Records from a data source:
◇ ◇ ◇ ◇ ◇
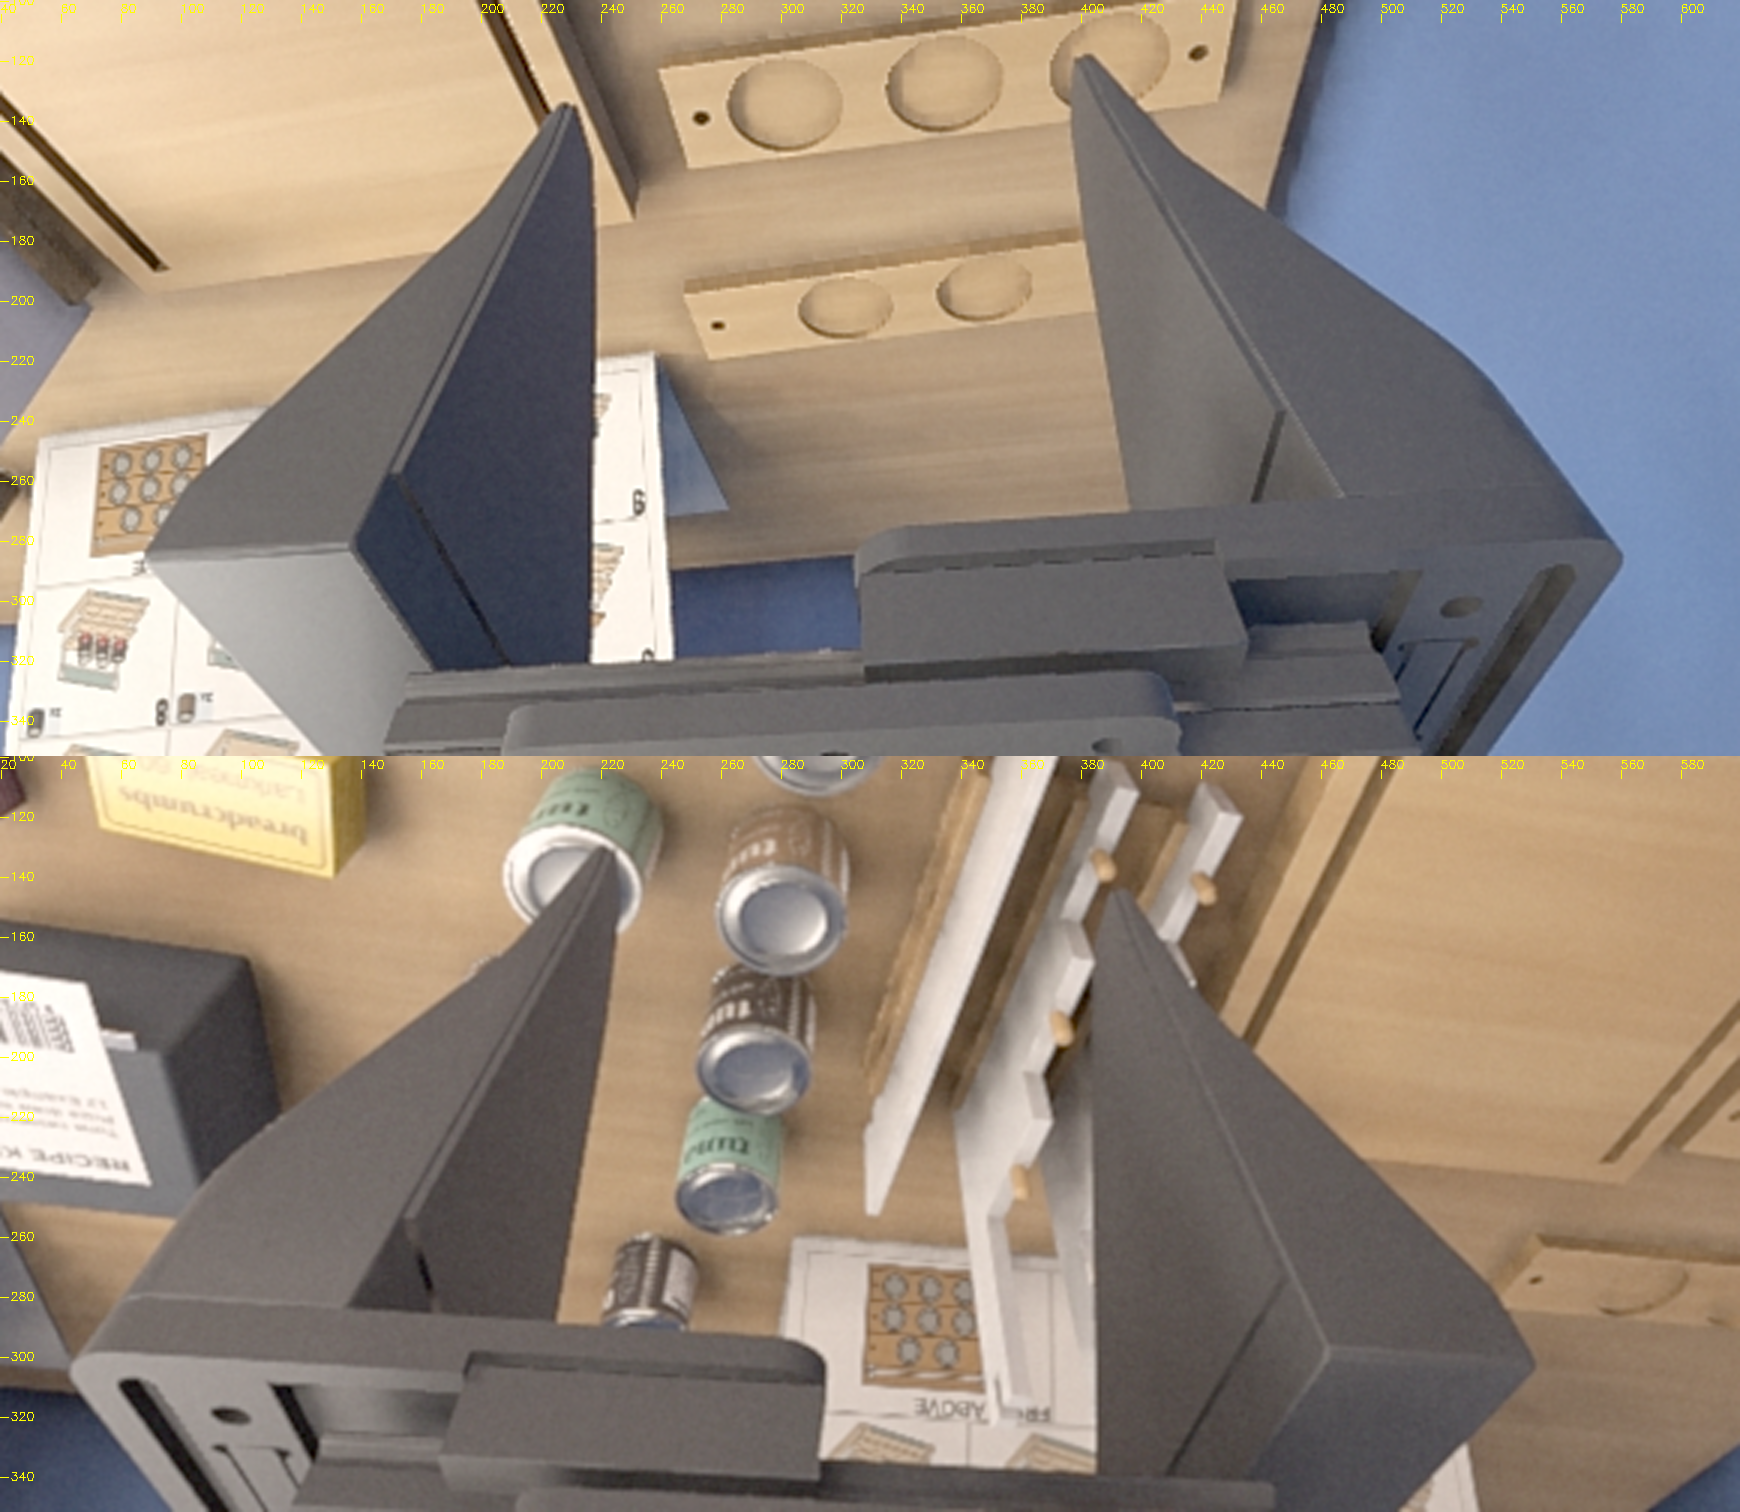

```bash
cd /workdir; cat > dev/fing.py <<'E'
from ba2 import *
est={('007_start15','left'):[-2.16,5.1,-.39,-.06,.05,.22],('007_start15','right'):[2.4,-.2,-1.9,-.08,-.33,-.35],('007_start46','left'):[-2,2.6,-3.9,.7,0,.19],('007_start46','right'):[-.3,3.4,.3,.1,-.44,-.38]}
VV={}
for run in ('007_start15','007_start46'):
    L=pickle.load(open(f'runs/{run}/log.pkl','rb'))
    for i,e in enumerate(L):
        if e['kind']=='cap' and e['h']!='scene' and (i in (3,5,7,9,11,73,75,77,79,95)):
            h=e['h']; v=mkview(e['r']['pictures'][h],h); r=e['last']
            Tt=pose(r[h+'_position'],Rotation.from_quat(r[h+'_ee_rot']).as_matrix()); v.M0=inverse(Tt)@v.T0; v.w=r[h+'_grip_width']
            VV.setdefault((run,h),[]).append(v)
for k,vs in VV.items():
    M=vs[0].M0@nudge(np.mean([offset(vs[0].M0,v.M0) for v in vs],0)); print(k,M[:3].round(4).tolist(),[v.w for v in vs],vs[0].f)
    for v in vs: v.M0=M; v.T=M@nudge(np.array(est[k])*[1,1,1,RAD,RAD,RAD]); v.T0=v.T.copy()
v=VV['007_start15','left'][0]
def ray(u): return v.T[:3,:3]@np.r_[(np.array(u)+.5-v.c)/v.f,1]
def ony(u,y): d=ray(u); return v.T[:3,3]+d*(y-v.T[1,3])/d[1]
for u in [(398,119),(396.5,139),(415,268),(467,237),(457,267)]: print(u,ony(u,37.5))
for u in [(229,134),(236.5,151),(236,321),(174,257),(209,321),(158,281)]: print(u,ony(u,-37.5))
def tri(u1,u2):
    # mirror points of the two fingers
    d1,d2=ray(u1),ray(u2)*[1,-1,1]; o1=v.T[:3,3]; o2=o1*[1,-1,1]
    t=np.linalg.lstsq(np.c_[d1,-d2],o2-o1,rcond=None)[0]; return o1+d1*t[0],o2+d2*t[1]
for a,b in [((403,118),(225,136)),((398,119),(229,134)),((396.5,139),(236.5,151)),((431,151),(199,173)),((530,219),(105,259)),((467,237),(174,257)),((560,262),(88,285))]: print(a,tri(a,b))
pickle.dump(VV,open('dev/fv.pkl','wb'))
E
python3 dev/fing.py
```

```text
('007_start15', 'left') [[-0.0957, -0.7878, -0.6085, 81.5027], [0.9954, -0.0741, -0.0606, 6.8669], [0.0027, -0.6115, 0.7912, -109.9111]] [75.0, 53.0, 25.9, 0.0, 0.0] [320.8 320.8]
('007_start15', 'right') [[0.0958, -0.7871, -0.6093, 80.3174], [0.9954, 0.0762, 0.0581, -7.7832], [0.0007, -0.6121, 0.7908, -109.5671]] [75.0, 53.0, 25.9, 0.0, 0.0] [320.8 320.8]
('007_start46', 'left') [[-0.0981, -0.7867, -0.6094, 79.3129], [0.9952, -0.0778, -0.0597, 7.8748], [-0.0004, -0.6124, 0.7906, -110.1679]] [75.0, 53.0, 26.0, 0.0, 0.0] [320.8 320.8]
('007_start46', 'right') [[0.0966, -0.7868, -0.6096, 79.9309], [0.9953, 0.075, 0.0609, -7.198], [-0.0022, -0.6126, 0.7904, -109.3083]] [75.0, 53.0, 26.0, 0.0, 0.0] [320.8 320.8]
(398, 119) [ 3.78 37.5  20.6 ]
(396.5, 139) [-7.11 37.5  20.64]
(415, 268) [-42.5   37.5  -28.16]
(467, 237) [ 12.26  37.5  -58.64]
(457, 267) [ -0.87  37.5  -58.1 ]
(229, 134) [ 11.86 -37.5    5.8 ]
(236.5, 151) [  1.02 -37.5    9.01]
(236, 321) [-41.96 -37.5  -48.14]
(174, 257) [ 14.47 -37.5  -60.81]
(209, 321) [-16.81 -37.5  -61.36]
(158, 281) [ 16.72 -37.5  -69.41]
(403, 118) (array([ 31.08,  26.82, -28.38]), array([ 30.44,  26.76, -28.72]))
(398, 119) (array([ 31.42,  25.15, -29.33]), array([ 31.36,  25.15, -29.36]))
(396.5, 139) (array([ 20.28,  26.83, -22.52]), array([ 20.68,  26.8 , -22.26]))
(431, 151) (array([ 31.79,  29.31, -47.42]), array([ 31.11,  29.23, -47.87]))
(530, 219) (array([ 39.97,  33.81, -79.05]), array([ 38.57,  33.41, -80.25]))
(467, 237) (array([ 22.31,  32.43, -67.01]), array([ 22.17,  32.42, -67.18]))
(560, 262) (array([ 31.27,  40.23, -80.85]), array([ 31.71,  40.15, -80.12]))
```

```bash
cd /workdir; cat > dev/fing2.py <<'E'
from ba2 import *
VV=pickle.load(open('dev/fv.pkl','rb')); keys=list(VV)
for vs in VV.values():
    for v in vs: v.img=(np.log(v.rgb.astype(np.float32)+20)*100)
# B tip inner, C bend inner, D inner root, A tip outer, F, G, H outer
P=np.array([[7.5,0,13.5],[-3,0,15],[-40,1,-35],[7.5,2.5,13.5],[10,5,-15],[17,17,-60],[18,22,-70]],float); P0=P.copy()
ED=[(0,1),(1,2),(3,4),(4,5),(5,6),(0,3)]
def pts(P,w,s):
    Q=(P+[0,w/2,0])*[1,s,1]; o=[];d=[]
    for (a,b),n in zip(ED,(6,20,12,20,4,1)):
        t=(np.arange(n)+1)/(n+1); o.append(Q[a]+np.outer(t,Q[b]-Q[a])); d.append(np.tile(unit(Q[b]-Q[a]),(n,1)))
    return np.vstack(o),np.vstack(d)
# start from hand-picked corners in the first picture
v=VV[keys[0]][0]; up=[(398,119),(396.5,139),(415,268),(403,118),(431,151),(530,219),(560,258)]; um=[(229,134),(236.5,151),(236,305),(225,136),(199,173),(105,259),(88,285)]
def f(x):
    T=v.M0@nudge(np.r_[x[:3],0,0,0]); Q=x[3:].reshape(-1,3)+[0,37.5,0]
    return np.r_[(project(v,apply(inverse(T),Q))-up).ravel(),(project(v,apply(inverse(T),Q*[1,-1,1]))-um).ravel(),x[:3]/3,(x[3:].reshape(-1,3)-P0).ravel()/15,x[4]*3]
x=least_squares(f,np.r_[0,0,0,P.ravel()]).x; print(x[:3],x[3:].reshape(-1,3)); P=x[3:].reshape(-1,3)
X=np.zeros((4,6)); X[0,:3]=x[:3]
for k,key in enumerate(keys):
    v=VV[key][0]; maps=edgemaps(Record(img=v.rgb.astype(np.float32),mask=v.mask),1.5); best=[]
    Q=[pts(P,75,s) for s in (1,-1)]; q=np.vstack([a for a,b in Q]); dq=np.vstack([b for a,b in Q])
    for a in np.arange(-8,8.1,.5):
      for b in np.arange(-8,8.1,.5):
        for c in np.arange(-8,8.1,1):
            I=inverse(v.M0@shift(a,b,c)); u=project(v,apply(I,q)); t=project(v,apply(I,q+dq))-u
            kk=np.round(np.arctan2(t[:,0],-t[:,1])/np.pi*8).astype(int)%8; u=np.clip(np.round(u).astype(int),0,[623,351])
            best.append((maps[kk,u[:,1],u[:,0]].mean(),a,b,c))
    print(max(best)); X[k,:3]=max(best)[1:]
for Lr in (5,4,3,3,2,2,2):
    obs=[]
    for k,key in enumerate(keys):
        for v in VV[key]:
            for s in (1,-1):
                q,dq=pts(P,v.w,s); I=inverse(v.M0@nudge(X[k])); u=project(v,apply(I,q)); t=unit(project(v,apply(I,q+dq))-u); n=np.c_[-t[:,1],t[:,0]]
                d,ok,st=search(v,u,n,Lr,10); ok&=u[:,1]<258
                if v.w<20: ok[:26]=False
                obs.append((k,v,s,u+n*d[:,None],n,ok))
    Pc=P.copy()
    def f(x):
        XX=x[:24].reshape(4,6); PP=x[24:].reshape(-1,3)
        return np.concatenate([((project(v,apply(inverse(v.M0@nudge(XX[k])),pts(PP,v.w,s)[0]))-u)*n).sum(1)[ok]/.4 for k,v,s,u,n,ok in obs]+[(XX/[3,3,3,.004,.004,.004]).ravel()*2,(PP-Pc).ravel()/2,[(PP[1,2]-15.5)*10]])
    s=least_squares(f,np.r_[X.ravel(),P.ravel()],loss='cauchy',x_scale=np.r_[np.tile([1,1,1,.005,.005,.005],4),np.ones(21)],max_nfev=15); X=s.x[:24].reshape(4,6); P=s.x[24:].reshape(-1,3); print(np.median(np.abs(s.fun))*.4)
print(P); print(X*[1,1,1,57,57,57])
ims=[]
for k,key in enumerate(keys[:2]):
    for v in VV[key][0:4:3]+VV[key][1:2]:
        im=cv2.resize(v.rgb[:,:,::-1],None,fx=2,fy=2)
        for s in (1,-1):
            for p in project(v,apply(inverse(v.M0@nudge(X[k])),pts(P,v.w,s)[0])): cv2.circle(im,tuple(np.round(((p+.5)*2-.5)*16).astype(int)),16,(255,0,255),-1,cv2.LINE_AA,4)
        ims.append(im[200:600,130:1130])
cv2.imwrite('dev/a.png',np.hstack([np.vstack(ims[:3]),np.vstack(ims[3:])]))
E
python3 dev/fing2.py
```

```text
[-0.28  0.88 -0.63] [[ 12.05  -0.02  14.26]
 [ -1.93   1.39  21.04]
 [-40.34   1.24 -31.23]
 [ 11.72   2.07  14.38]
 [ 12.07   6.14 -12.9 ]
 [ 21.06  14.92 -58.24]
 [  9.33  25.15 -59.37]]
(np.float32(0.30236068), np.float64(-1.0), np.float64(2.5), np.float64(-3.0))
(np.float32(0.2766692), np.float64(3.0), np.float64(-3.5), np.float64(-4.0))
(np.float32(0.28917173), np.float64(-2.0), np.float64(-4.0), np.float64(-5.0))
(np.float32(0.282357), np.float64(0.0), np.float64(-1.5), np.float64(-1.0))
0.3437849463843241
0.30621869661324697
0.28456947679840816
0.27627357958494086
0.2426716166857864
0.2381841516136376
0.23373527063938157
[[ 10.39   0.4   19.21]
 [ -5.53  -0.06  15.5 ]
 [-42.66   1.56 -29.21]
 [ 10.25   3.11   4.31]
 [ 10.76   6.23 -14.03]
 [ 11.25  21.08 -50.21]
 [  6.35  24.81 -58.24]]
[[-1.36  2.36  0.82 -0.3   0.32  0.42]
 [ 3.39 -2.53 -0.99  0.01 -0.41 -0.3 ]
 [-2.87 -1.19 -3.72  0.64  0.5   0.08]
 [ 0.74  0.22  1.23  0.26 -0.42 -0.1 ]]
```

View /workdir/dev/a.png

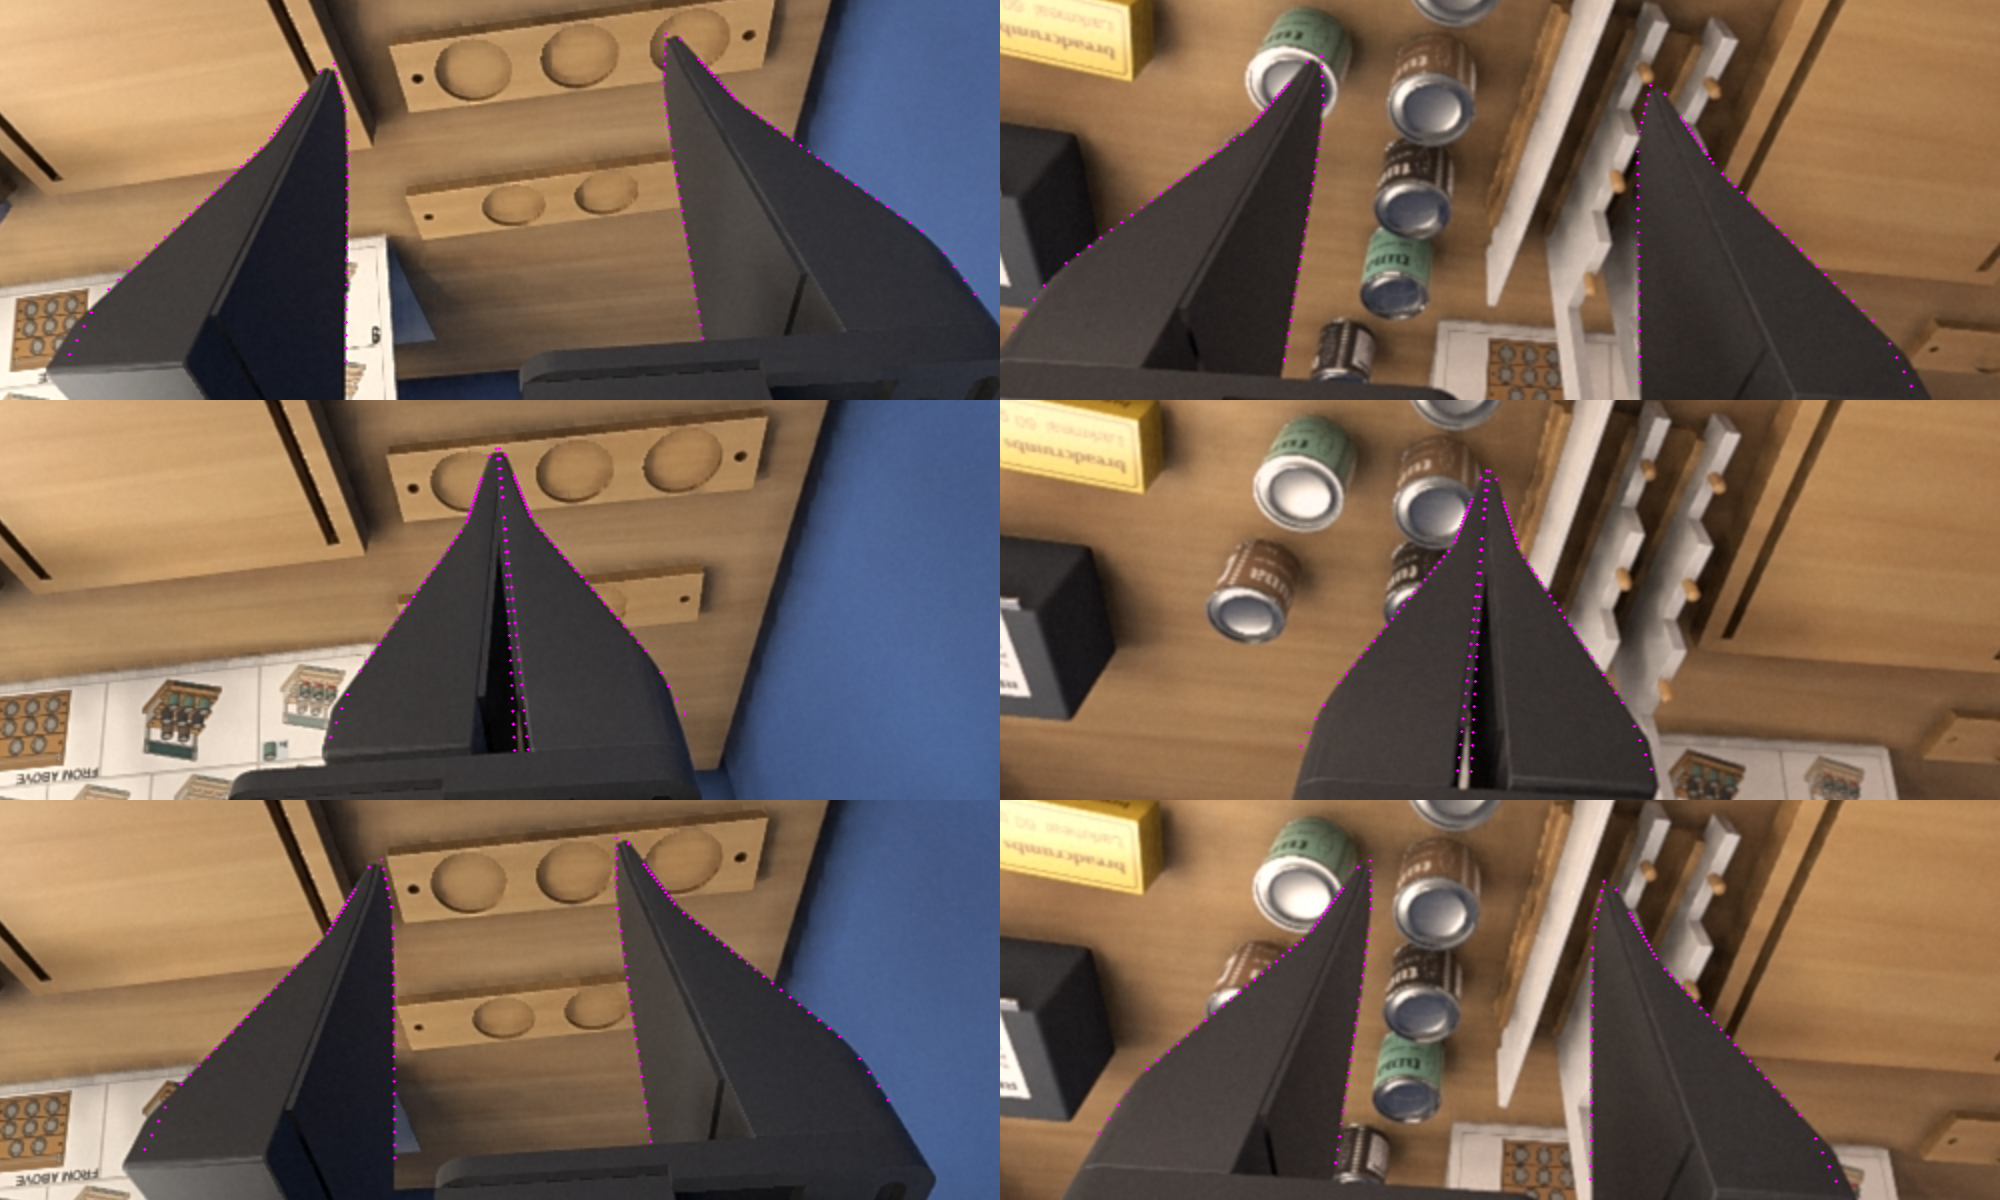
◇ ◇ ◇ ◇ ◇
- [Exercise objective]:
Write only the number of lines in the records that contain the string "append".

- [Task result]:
5